The six-month average for all types of mutual funds is still in the red, due to China's struggling stock market, according to Lipper Fund Market Insight Reports.

"Good February performance of small and medium shares made up for that of blue chips and bolstered fund returns," said Zhou Liang, head of research for China at Lipper. "But the growth was modest, and the half-year returns ended February were still negative."

Mutual funds invested in stocks posted a 1.2% growth last month, and mixed stock/bond funds saw a growth between 1.04% and 0.66%, depending on the combination.

Qualified Domestic Institutional Investor products outperformed their domestic peers, with an average growth of 3.32% for February.

Qualified Foreign Institutional Investor products reported a loss of 1.26%, due to deteriorating global economic prospects.

Mutual fund investors should pursue safer products like bond-invested funds that could beat inflation growth, Zhou said, and avoid looking for big profits.

Canadians Go Back to Mutual Funds in February

Canadian investors purchased between $5.9 billion and $6.5 billion in mutual funds during the month of February, a significant jump from January sales, according to the Investment Funds Institute of Canada.
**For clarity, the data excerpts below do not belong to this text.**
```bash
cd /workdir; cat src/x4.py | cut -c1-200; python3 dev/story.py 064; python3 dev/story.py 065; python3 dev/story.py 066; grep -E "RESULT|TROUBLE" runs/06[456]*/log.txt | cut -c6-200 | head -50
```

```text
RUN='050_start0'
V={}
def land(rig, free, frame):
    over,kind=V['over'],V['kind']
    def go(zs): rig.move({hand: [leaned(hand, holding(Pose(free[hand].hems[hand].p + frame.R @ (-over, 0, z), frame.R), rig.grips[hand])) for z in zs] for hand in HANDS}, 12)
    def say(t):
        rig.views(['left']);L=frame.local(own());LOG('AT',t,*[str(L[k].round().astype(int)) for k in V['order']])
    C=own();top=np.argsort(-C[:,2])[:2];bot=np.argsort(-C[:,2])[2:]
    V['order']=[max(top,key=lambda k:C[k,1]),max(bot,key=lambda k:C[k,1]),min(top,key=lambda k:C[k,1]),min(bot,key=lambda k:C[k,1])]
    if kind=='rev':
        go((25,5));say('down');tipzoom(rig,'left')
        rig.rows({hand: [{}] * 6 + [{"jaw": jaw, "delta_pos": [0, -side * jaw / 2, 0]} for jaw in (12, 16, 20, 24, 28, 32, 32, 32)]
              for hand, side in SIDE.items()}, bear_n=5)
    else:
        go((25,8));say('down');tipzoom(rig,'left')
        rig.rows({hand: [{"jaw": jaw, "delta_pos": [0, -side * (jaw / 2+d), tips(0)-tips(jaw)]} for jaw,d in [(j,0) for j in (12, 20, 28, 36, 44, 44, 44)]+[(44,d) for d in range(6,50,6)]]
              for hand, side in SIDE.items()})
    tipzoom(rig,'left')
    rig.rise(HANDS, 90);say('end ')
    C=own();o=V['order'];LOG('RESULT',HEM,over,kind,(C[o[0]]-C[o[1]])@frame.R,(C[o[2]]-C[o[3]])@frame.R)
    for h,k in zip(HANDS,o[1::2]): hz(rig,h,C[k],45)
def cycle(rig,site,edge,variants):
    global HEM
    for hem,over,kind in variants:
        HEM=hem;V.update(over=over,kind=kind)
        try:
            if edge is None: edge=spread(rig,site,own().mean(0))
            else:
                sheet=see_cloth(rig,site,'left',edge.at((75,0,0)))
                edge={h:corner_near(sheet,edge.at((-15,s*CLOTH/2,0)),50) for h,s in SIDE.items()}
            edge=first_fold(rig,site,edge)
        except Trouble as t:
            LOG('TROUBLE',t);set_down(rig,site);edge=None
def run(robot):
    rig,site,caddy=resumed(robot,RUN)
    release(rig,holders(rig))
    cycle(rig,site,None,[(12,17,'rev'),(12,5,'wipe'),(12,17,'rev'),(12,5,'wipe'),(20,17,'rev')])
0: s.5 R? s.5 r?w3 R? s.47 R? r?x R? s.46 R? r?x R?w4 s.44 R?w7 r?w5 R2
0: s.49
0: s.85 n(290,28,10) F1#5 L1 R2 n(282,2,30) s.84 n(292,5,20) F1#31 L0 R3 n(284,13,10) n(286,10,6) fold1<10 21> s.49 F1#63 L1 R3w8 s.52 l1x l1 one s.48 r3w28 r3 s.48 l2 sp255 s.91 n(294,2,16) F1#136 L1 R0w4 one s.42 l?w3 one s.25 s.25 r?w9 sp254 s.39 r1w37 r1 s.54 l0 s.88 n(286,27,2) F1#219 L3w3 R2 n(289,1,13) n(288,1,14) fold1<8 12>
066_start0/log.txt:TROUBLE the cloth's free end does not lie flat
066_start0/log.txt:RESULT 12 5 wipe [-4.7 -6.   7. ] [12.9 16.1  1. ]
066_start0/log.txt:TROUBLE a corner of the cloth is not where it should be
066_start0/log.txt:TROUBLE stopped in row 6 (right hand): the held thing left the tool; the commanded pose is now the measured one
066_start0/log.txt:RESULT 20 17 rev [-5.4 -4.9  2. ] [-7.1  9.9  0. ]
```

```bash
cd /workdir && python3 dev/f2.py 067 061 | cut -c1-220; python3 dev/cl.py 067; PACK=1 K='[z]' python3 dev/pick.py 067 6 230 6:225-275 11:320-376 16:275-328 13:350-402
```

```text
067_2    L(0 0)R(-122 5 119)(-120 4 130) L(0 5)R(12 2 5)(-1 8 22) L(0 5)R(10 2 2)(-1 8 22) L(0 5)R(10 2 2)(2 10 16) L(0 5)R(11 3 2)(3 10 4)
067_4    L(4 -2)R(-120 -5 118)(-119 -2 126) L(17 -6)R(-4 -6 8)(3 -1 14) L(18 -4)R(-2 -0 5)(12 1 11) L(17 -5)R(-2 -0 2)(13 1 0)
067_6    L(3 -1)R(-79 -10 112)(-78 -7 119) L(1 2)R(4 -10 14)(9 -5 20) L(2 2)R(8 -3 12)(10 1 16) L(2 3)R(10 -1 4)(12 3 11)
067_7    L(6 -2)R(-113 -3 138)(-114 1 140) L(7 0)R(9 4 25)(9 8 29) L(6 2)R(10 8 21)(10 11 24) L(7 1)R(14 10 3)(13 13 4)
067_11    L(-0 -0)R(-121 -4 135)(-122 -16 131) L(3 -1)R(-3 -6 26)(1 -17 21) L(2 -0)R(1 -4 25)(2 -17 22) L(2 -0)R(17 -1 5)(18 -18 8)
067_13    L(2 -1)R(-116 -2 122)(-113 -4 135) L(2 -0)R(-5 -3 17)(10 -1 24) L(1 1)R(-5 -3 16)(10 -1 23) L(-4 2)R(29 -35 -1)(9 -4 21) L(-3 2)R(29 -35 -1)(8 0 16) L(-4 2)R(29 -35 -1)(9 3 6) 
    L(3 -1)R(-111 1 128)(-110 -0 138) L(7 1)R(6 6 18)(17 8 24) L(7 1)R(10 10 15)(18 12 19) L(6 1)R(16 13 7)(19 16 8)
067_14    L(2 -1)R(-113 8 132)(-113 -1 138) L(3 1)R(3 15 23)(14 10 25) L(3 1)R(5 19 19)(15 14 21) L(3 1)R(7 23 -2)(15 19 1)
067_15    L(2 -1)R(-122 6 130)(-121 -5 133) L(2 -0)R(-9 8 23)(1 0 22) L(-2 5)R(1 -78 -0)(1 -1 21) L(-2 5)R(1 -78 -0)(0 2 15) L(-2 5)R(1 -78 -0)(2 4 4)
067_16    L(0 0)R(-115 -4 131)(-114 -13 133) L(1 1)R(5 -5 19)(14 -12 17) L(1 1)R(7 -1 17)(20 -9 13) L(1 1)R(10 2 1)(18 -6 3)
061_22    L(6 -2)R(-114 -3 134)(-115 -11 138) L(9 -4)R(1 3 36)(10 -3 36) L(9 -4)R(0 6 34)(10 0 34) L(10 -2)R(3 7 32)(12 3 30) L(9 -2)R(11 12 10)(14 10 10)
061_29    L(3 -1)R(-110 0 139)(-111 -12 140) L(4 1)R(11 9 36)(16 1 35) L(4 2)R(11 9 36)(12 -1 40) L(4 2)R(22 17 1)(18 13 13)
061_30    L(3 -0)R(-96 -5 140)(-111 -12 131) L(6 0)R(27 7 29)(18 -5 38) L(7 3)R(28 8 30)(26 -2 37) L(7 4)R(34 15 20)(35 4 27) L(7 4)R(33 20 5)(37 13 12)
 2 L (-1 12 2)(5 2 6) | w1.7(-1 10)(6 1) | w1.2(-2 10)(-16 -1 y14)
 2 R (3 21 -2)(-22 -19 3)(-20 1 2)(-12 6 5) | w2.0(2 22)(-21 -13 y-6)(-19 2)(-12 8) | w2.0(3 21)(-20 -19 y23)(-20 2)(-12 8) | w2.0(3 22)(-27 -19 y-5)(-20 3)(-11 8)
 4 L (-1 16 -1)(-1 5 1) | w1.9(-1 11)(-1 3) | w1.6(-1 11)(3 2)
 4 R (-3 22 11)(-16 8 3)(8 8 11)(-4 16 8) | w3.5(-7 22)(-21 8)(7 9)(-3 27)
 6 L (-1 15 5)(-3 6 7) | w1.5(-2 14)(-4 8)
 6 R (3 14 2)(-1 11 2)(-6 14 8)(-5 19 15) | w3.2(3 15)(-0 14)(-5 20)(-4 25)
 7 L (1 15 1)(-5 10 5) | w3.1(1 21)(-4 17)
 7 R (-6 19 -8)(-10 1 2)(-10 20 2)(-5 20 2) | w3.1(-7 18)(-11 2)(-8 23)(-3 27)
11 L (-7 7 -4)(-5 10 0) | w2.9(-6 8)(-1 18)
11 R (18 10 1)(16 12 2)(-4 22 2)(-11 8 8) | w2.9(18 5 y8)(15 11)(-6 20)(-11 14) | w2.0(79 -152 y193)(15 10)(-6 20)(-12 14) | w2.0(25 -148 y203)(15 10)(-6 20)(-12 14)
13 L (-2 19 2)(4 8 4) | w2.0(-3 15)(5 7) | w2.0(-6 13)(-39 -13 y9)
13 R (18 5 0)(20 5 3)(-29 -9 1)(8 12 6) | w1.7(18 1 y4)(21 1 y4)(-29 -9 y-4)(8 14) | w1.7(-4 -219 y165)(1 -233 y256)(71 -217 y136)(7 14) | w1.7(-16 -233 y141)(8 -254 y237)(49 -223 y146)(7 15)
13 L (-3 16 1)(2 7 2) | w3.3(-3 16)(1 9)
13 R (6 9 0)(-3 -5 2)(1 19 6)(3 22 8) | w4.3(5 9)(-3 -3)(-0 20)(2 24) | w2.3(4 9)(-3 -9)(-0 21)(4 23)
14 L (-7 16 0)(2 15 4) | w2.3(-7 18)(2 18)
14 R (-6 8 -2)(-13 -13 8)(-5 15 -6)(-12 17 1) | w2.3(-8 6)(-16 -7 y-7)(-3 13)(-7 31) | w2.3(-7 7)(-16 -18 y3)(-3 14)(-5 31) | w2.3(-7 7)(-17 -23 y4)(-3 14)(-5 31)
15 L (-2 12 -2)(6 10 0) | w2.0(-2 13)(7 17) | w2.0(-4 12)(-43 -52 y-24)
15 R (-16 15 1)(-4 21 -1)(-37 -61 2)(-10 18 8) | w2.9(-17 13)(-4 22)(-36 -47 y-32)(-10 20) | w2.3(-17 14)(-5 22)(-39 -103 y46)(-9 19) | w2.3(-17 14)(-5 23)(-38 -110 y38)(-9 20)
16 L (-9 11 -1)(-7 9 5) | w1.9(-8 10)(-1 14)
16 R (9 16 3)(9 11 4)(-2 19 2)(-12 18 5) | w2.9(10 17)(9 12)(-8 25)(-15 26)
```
"With preliminary sales estimates at close to $6.2 billion for February, Canadian investors have sent a signal that they are still committed to RRSP investment in 2008," said Pat Dunwoody, vice-president of member services and communications with IFIC.

Canadian investors bought a net $460.5 million in mutual funds in January, favoring short-term money market funds.

IFIC said investors have started to look longer term, with 50% of estimated February flows going into long-term funds.

IFIC estimated net assets of the mutual fund industry are currently between $676.2 billion and $681.2 billion.